About MisesRevived

Philosophy and Principles

The MisesRevived blog is run by Stefan M. Kløvning and is dedicated to elaborating free-market principles and the practicability of an Anarchist society. Seeking a world without a “government”, the author delineates the logical contradictions upon which the myth of “authority” lies; exposes the waste, inefficiency, and corruption of “government” programs; explains how economic theory indicates that a free market economy lays the foundation for a much more prosperous society than an interventionist one; establishes a philosophical groundwork for emphasizing personal and economic liberty, and so on.
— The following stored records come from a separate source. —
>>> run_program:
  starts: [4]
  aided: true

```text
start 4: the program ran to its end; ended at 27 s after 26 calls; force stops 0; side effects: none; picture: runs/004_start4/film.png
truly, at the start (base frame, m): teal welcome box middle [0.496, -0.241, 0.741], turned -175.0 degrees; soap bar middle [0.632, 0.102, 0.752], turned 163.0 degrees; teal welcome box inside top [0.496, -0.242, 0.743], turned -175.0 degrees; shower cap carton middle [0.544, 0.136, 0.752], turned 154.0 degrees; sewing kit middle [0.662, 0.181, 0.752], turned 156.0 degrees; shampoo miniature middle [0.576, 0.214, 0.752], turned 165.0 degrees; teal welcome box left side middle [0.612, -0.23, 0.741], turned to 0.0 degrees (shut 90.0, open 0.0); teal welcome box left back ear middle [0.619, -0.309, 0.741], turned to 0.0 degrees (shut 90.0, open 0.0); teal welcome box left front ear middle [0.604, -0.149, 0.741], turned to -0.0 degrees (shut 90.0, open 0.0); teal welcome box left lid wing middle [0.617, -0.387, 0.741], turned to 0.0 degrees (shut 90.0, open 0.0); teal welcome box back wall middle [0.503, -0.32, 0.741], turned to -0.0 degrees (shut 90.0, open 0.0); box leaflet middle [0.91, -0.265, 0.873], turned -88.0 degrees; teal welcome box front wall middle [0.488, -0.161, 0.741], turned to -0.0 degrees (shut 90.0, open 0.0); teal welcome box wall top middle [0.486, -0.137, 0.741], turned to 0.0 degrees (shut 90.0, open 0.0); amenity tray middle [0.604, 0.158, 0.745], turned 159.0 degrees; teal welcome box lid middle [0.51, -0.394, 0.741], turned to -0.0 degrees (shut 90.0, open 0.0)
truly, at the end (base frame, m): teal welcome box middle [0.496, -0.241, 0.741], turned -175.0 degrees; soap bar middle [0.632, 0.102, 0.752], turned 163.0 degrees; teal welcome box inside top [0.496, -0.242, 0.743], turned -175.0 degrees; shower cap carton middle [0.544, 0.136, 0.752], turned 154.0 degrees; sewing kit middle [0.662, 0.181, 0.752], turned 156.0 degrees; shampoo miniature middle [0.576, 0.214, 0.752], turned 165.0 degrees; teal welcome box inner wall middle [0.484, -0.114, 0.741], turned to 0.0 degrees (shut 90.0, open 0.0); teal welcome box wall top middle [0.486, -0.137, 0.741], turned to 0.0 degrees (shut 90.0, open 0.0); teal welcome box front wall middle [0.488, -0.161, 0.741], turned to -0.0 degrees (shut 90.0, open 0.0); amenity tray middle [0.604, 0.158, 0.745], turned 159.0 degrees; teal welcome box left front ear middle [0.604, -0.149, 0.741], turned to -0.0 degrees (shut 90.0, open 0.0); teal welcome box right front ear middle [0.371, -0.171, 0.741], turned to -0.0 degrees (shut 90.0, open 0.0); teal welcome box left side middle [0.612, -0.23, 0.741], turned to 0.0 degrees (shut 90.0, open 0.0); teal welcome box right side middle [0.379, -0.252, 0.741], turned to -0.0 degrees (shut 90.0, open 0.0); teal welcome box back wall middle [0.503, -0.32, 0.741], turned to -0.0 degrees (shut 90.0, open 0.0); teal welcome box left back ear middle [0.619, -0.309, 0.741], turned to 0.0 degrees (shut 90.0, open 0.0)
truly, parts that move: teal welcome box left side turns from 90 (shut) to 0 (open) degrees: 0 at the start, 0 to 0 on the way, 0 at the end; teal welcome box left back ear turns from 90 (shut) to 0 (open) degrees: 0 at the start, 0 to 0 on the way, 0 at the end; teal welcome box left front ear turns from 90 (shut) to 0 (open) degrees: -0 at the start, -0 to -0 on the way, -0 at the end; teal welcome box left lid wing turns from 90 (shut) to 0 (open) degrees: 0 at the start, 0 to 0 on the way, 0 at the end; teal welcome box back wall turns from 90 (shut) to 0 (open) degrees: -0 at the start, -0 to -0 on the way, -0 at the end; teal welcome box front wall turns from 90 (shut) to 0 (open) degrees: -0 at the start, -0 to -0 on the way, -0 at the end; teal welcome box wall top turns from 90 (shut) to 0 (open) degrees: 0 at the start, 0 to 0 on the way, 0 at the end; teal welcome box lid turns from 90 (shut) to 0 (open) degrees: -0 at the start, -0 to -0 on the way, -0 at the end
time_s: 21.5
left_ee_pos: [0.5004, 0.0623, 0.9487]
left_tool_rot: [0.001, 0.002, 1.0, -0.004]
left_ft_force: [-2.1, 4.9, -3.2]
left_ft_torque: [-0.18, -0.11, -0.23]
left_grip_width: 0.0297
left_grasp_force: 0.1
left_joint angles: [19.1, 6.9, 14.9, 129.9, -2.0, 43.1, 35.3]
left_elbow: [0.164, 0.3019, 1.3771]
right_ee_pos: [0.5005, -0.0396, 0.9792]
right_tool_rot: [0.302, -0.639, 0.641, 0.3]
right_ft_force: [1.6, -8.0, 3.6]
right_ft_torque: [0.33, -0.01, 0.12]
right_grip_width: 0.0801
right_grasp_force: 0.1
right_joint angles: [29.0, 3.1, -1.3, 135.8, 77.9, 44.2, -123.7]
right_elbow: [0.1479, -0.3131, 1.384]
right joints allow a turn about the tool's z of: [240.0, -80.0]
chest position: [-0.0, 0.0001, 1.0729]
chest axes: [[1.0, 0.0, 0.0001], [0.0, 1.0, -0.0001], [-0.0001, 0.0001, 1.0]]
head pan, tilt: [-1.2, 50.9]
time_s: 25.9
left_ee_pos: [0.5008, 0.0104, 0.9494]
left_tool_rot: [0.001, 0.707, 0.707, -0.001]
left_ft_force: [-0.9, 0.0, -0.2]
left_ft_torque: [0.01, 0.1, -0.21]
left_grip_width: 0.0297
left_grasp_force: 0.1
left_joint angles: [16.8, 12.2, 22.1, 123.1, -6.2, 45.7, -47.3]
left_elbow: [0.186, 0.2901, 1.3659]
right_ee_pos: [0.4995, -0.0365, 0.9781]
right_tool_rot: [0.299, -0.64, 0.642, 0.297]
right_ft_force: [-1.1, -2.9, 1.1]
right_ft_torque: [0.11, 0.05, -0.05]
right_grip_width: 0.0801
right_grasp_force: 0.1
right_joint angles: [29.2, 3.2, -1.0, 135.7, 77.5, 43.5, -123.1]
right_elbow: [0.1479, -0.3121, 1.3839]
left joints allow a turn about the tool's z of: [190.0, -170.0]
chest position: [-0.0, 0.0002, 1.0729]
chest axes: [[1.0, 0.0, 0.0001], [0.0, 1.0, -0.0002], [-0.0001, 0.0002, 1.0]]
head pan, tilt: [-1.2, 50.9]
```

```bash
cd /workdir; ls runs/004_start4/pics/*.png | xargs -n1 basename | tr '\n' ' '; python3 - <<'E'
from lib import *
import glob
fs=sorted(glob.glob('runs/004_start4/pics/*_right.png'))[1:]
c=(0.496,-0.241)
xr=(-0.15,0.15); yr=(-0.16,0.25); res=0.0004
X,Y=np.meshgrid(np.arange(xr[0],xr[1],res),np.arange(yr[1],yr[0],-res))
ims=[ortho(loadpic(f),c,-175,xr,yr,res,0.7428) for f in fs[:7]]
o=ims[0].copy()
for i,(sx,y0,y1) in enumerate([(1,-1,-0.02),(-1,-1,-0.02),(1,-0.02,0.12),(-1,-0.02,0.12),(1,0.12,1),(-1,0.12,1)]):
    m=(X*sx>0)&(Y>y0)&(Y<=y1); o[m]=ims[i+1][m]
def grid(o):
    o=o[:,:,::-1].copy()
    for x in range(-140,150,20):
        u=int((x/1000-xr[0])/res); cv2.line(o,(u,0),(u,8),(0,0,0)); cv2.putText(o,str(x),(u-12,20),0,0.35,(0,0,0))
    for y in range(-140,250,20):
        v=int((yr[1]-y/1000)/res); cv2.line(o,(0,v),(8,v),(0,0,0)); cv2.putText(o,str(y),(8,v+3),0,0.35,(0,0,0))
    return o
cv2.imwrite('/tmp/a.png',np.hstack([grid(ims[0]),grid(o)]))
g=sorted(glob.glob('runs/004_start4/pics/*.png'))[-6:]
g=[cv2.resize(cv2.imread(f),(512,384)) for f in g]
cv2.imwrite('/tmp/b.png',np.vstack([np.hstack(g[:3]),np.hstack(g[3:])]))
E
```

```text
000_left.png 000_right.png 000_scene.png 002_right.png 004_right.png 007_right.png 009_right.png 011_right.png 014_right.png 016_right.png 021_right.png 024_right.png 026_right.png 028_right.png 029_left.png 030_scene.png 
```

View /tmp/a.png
The name of the blog is taken from the great 20th-century economist and political philosopher Ludwig von Mises. Though Mises himself wasn’t an Anarchist and even strongly opposed it, he was a central figure for elaborating the philosophy and economics of liberty, as well as the inherent problems with “government” activity, and worked hard throughout his life in the ideological battle between (classical) liberalism and Socialism/interventionism. His motto, taken from an ancient Roman poet, tu ne cede malis, sed contra auterior ito [do not give in to evil but advance ever more boldly against it], was one which he consistently followed, which is apparent from his great body of work. Those characteristics of Mises are the ones sought to be “revived” in this blog: A bold and consistent defense of the liberty of the individual, and having a strong discipline to underpin the effort.

About the Author

Stefan is a Norwegian high school student studying economics in his spare time, with aspirations of eventually taking a Ph.D. in economics and afterward contributing to growth in the private sector. He’s a follower of the Austrian School of Economics, drawing inspiration mainly from Claude-Frédéric Bastiat, Ludwig von Mises and Murray Rothbard, and blogs regularly about thoughts on a variety of topics, mainly economics and politics, but also philosophy, psychology, and history.

Reading material


A succinct and easily readable introduction to the Anarchist philosophy, which dispels many common objections thereof, is provided in Larken Rose’s What Anarchy Is Not (36 pages). For a more in-depth analysis, see his The Most Dangerous Superstition (212 pages).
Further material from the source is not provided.